Una inmensa oleada de alivio barrió a Darius. No pudo evitar pronunciar las siguientes palabras:

—Te amo, Grace Carlyle.

—Soy Grace Kragin. Y yo también te amo —abriendo los ojos, sonrió lentamente.

Darius no sabía dónde estaba el medallón de Javar, ni de cuántos medallones se habría apoderado Layel. Tampoco sabía dónde estaba el Libro de Ra-Dracus, pero había recuperado a Grace, y eso era lo único que importaba.

—He pasado tanto miedo…

—Sshh —le acunó el rostro entre las manos—. Todo está bien. Tu hermano está aquí.

—Así es, hermanita —se acercó para que pudiera verlo.

—Oh, gracias a Dios —con una mueca de dolor, se sentó en el suelo y lo abrazó—. Te he echado tanto de menos… —segundos después, se volvió de nuevo hacia Darius—. ¿Qué vamos a hacer ahora?
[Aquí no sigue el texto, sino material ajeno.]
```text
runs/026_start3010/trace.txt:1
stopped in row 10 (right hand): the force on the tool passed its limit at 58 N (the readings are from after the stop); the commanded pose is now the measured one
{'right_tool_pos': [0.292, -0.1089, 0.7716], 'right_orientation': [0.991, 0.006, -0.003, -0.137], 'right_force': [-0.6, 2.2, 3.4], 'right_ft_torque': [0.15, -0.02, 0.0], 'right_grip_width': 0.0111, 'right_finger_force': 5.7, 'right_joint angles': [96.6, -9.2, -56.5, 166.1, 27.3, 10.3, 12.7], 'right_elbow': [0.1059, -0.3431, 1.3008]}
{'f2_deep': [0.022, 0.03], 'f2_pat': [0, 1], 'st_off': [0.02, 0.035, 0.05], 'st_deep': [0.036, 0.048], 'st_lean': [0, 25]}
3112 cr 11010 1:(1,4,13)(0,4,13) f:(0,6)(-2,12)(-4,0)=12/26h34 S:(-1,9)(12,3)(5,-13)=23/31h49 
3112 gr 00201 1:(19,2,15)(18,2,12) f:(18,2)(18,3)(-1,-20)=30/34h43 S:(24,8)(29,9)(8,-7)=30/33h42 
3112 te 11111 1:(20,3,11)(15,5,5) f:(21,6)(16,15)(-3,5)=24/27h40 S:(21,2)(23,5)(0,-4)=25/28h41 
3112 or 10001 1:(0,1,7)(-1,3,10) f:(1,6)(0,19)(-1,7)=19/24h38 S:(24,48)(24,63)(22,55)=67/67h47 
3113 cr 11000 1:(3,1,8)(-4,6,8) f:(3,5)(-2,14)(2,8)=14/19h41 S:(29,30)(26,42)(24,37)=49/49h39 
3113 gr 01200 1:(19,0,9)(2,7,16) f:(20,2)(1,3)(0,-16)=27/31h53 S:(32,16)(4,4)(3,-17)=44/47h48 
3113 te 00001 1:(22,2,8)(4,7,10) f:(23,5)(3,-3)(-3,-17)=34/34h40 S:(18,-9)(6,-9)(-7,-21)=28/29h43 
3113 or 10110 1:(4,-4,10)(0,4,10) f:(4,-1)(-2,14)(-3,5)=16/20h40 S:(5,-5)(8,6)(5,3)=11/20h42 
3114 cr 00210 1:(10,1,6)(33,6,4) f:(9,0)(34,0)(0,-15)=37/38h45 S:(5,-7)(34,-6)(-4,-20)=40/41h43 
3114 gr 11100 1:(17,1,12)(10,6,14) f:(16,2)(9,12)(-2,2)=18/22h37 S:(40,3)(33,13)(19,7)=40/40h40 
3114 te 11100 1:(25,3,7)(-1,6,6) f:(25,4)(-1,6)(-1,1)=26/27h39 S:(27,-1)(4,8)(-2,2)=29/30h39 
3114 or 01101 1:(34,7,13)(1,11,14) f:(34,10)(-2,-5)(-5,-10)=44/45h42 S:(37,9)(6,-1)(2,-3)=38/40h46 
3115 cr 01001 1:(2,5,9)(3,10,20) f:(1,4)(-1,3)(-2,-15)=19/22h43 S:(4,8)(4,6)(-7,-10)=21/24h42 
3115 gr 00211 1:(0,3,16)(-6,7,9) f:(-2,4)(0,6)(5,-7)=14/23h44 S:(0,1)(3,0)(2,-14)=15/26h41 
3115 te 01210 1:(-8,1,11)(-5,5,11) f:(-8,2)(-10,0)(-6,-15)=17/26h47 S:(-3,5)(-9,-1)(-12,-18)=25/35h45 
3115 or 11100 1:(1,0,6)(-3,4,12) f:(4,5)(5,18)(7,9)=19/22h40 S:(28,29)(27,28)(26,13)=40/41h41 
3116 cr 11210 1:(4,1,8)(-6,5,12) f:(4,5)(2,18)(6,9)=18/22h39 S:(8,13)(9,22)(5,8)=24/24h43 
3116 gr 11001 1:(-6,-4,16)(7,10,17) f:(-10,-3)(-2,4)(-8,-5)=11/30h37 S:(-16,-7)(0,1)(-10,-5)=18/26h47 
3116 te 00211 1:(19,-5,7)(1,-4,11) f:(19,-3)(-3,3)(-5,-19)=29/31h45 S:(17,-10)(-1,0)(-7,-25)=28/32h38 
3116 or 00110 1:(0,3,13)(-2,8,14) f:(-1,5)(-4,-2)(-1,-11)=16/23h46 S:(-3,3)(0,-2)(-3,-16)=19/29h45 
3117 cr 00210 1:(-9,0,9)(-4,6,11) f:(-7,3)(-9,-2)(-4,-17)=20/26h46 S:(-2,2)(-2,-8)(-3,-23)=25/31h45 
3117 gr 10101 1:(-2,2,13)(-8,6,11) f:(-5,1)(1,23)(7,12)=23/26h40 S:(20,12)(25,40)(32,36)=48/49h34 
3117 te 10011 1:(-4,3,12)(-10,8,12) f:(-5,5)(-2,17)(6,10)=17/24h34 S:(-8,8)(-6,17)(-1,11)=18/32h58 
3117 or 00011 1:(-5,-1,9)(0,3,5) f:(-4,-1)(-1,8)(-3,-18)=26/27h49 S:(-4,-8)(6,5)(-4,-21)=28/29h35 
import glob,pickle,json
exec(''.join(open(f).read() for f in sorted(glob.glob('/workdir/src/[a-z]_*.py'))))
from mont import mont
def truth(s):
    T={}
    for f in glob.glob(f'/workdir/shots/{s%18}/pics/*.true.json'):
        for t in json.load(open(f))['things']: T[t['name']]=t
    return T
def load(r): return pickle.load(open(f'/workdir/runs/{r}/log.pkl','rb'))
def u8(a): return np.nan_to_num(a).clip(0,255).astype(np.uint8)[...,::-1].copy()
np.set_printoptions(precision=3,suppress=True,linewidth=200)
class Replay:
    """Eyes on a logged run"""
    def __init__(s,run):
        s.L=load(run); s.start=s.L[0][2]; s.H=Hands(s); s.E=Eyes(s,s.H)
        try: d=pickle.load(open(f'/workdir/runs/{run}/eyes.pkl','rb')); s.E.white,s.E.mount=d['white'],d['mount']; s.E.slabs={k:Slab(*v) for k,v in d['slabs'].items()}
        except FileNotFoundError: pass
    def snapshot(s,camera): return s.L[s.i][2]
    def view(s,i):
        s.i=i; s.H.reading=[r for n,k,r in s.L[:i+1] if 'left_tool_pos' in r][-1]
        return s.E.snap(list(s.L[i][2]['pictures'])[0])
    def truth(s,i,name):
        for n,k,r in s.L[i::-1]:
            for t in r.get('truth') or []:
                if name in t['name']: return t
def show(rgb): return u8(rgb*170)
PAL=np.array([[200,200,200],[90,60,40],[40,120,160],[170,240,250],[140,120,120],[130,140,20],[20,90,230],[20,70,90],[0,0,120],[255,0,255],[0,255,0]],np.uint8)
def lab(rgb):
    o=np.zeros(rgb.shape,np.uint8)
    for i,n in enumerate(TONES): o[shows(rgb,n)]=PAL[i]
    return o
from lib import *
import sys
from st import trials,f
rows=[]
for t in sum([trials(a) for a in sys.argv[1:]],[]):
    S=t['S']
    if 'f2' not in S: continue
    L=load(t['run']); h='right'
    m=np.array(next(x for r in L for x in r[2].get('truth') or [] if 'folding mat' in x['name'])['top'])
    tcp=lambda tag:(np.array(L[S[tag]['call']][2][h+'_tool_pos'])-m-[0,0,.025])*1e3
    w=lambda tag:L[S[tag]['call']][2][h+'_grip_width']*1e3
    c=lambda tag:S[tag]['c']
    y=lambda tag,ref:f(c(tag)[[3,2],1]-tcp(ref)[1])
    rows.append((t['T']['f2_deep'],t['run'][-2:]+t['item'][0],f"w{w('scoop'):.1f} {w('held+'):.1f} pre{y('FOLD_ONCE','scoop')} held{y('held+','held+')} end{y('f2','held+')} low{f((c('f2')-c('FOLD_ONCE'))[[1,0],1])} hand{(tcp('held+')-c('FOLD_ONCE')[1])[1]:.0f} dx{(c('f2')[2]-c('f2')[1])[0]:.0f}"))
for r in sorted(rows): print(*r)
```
—Quiero que vivas aquí, conmigo, Podemos construir una vida juntos, fundar una familia…

—Sí. Sí —le brillaban los ojos por las lágrimas.

Riendo, Darius le apartó el pelo de la cara y la besó en la nariz, los labios, la barbilla…

—Y creo que tu hermano también querrá quedarse.

—¿De veras? —miró a Alex con curiosidad.

Alex se limitó a arquear las cejas mientras le señalaba a la atractiva rubia que lo acompañaba.

—Se refiere… —le pasó un brazo a Teira por los hombros— a que yo también he encontrado el amor, Grace. Te presento a mi futura esposa, Teira.

Las dos mujeres intercambiaron una sonrisa de complicidad. Luego Grace se volvió hacia Darius:

—No podemos dejar a mi madre y a mi tía Sophie en la superficie sin nosotros.

—Estoy seguro de que Layel tiene espacio para ellas…

—¡No!

Darius le sonrió. Con una sonrisa sincera, genuina.

—Era una broma, Grace.

Frunció el ceño, asombrada. ¿Darius, bromeando? Increíble.

—Espero que sepas aceptar una broma, mi dulce Grace.

—Por supuesto. Es que no me lo esperaba de ti…

Un brillo de ternura asomó a sus ojos dorados.

—¿Pensabas que no tenía sentido del humor?

—Bueno, sí —admitió. Aspirando su aroma masculino, cerró los ojos para saborearlo mejor—. Pero te amo de todas formas. Y estoy segura de que te encantará tener a mi madre y a mi tía con nosotros.

Darius hizo una mueca.

—No sé si mis hombres estarán preparados… —repuso, haciendo otra broma—. Pero por ti haré lo que sea.

—Te amo —dijo Grace de nuevo—. ¿Te he contado alguna vez el chiste del dragón que no sabía decir que no?